The Board's two decisions in McDonald's endorse the NLRB General Counsel having virtually unfettered discretion to consolidate ULP litigations. By approving the unprecedented consolidation of the cases and the related case management plan for trying 181 separate ULPs against 32 different respondents the Board has likely set a course for the most expensive, time consuming and otherwise unwieldy ULP case ever.
This case will present the respondents with difficult choices, such as whether to:
  • Explore settlement with the NLRB. If settlement is possible, it likely will be in exchange for cooperating in the NLRB's introduction of evidence that McDonald's USA, as franchisor, is a joint employer of each franchisee's employees.

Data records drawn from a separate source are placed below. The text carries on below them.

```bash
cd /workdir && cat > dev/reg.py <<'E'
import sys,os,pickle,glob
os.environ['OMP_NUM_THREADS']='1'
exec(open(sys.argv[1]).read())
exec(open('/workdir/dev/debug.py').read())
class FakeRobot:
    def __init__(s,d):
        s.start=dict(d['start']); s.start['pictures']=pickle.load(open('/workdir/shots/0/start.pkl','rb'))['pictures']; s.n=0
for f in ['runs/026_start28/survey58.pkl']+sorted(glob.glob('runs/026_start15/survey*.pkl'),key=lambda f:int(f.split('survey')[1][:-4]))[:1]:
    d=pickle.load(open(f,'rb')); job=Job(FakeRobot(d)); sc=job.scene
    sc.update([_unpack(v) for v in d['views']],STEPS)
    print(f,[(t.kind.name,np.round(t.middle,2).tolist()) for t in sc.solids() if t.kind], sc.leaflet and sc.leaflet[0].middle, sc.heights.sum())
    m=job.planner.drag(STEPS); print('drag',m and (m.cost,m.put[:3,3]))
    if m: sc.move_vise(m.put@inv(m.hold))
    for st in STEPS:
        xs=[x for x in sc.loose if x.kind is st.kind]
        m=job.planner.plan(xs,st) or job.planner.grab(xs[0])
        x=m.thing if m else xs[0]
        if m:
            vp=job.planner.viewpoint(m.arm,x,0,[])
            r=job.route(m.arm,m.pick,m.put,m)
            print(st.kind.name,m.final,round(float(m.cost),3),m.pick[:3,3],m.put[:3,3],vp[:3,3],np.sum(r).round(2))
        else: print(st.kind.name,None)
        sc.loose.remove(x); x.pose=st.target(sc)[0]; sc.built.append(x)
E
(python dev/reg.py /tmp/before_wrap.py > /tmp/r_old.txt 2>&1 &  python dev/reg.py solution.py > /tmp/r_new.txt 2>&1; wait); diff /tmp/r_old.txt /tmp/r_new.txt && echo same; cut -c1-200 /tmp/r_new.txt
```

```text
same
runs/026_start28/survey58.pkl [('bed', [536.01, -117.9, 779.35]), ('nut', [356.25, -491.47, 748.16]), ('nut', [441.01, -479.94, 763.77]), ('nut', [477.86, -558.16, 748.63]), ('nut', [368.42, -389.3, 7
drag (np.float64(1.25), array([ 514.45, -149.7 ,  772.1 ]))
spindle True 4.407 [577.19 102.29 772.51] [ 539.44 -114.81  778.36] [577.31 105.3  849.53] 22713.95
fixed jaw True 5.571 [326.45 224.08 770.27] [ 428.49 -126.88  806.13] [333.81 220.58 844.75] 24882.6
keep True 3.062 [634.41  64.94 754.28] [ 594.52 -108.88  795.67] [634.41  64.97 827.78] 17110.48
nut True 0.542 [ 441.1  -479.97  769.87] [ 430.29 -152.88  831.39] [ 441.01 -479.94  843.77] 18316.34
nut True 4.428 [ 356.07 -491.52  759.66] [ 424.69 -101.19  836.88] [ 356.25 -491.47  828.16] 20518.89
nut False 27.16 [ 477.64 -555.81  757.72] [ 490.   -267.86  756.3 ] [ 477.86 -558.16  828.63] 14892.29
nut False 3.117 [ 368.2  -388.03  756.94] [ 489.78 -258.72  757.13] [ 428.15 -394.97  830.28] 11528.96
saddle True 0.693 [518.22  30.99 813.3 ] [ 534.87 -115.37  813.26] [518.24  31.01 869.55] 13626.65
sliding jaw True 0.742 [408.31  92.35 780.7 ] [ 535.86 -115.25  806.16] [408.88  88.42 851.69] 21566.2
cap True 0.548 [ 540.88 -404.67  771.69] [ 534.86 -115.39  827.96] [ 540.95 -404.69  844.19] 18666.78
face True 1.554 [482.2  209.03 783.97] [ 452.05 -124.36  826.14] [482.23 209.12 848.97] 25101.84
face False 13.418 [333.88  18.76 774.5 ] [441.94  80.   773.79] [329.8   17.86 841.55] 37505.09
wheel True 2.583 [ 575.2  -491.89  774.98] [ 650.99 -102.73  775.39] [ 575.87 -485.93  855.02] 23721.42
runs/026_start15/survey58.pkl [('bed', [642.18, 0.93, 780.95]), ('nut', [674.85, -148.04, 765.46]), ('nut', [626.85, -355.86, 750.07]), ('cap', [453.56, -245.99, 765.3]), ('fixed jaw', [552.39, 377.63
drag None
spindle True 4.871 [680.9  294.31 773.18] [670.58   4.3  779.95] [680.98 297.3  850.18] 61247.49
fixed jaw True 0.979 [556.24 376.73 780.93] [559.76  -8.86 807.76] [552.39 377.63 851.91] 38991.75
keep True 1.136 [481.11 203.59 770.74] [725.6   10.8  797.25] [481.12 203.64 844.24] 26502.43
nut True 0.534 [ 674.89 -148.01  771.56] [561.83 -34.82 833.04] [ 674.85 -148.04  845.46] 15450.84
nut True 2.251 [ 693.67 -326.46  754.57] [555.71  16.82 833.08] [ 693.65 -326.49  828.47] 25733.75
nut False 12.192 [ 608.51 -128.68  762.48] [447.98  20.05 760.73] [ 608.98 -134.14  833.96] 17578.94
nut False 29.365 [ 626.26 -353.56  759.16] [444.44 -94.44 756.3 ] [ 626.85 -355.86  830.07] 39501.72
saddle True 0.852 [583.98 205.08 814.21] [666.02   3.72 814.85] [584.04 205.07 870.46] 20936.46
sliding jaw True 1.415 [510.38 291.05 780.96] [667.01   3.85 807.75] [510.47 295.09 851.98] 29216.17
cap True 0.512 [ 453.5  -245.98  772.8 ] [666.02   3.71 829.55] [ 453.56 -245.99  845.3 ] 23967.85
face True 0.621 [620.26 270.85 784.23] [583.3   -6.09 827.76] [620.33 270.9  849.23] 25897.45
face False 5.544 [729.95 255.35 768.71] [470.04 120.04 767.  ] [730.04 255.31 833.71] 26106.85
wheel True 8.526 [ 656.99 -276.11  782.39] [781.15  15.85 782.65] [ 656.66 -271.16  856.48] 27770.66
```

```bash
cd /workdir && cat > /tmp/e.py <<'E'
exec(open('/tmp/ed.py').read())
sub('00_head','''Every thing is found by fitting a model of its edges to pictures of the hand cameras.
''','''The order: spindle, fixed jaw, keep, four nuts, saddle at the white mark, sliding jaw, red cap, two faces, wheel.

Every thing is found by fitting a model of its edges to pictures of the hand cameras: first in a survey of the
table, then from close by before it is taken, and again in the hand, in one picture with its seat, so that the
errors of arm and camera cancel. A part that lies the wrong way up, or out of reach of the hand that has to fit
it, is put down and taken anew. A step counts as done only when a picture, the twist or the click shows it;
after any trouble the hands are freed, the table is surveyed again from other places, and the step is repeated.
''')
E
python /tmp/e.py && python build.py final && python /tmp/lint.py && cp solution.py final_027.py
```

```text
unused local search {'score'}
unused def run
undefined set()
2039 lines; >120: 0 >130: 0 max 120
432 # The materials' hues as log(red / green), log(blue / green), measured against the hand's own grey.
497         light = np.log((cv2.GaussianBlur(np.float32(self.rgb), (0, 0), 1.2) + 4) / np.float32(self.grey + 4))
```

  • Cooperate with fellow respondents in the defense of the mammoth litigation to reduce litigation expenses. The NLRB might later cite that kind of cooperation as:
    • new evidence of joint employment; or
    • evidence that the parties constitute a single employer.
Franchisors should recognize the pains the NLRB may impose on purported joint employers of franchisees' employees. If McDonald's USA and its franchisees do not settle this case, they are in store for many years of litigation to:
  • Challenge the merits of the ULP complaint allegations.
  • Dissociate from any meritorious ULP complaint allegations against other respondents.
  • Demonstrate that McDonald's USA does not:
    • indirectly control any of the franchisee's employees;
    • possess an unexercised ability to control those employees; or
    • have leverage to obtain advantageous terms in its contracts with the franchisees because of the franchisees' economic dependence on it.
On the other hand, employers without franchisor-franchisee joint employer concerns may indirectly benefit from these decisions. The NLRB will need to assign a significant number of staff and earmark a large share of the NLRB's budget to this case and its expected appeals for years to come. Congress has recently expressed more interest in reducing the NLRB's budget than expanding it, especially if any increase would relate to efforts to expand the scope of which entities may constitute a joint employer. Consequently, in the near term, this case may reduce the NLRB's resources for:
  • Investigating, prosecuting, adjudicating and litigating about the enforcement of other ULP charges.
  • Engaging in administrative rule making.
  • Coordinating expeditious union representation elections.